Racines croisées #4 | Jour de fête
November 17, 2025•603 words
RACINES CROISÉES | FEUILLETON FAMILIAL
Il n’est qu’un seul point fixe où l’homme soit vraiment lié, ailleurs il passe. Bernard Charbonneau, Le Jardin de Babylone.
Précaution d’usage : Tout ici est imaginaire, surtout le réel. [Avis aux férus d’histoire et de généalogie]
Quatrième épisode : Jour de fête
Qui a vu et garde en mémoire le film – inoubliable – de Jacques Tati, sorti en 1949 [1], aura le décor et l'ambiance d'un de ces jours de fête que connaissait naguère toute bourgade et qui perdure ici et là. À côté de la fête patronale, annuelle, il y avait la litanie des fêtes du calendrier, dont certains jours fériés, et de manifestations plus locales ou régionales telles que la Saint Nicolas, dans le nord et l'est de la France. Plus récemment se sont ajoutées des fêtes thématiques, fête des mères, fête de pères… Mais toute fête reconnue ne crée pas pour autant son jour de fête. Rituel religieux, rituel civil, au premier, notamment Pâques et Noël, au second, le 14 juillet, bien évidemment, en France.
TOUCHE PAS À MON 14 JUILLET
Jour de fête, jour sacré. Il me revient qu'enfant – avais-je 6, 7 ou 8 ans ? –, c'était un jour de fête, et ce ne pouvait être qu'un 14 juillet car c'était l'époque des moissons, tant dans la plaine que sur le plateau du Chemin-des-Dames [voir les deux épisodes précédents]. Mon bourrelier-sellier de grand-père était fortement sollicité car, outre les attelages, les tracteurs étant déjà là, il y avait les moissonneuses mécaniques qu'il fallait entretenir, combinaisons complexes de courroies de cuir fortement sollicitées. Mais, ouf, tout allait bien en ce jour de fête nationale, où l'on avait invité, en ce bel été, les familles, tant du Nord que de la région parisienne, logeant au choix dans l'un des deux hôtels-restaurants voisins, et concurrents, "Le Cheval d'Or" et "Le Cheval Blanc" ; la maison trop exiguë n'offrant qu'une ou deux modestes chambres.

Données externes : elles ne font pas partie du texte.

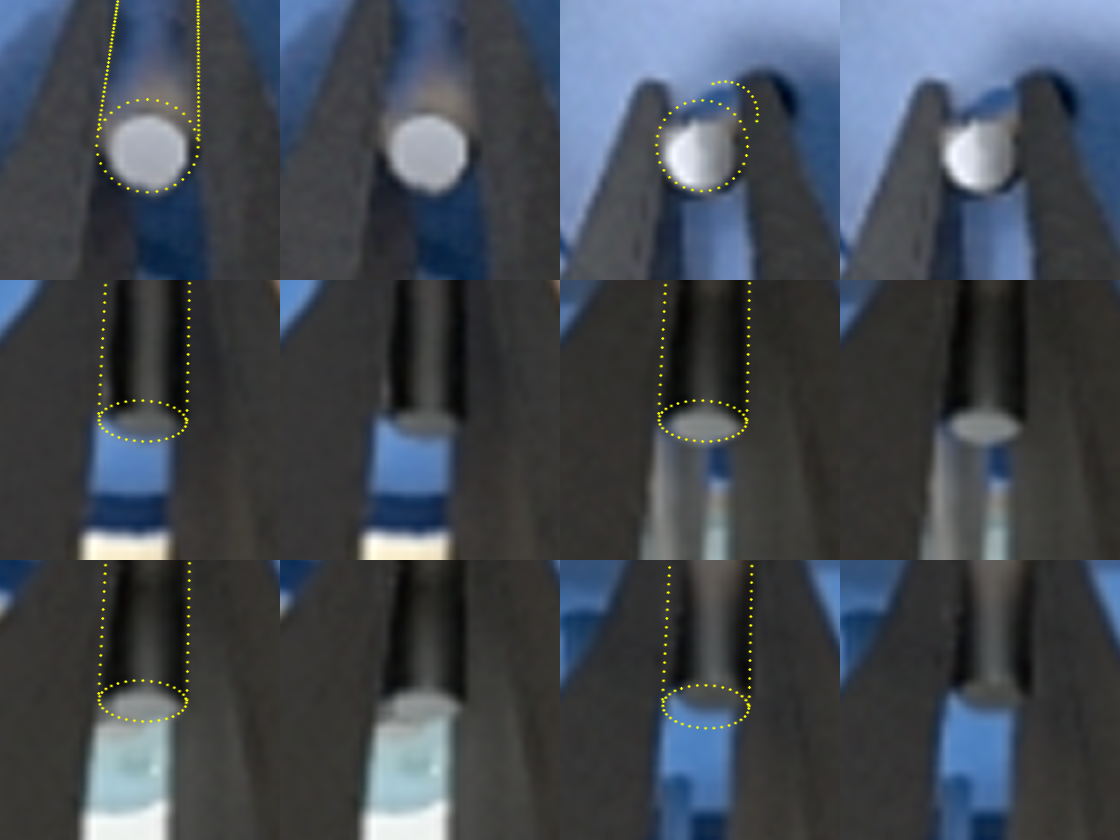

Tout allait bien, le grand-père reprenait souffle, installé sur la terrasse de fortune que "La Cheval d'Or" avait ouverte, en face, devant le monument aux morts, par défaut de place sur son trottoir adjacent. Tout allait bien, les hommes échangeaient entre eux, offrant à tour de rôle, tournée de pernod, du "45", sur tournée de pernod. Les femmes papotaient, sirotant un porto, ma grand-mère au centre, pour une fois dégagée des obligations de cuisine. Jour de fête oblige, et manque de place à la maison, on avait réservé une grande table au restaurant de l'hôtel. Les enfants jouaient entre les tables, les chaises, les tilleuls environnants. Tout allait bien.
Catastrophe ! Un fermier arrive, tout excité, cherche, demande le grand-père : il faut aller de toute urgence à La Royère, sur le plateau, la moissonneuse-batteuse-lieuse est en panne, la courroie principale de transmission a cédé. Il faut la réparer ou la changer. La moisson bat son plein, on ne peut attendre demain…
Le grand-père se lève blême, se tait, balbutie, rugit : "Ah non ! Pas le 14 juillet !" … Et puis, il faut bien monter là-haut sur le plateau… comme en 14. Tant pis… Et pour une fois, la réparation effectuée, on retournera au restaurant le soir, pour dîner.
"Saint Vincent dans tous ses états", nous y viendrons à l'épisode suivant.
VincentSteven
[1] Avis aux amateurs-trices, "Jour de fête" est visionnable ☛ ICI [vidéothèque personnelle, entrer le code : tati] dans sa version couleur reconstituée, 79 minutes.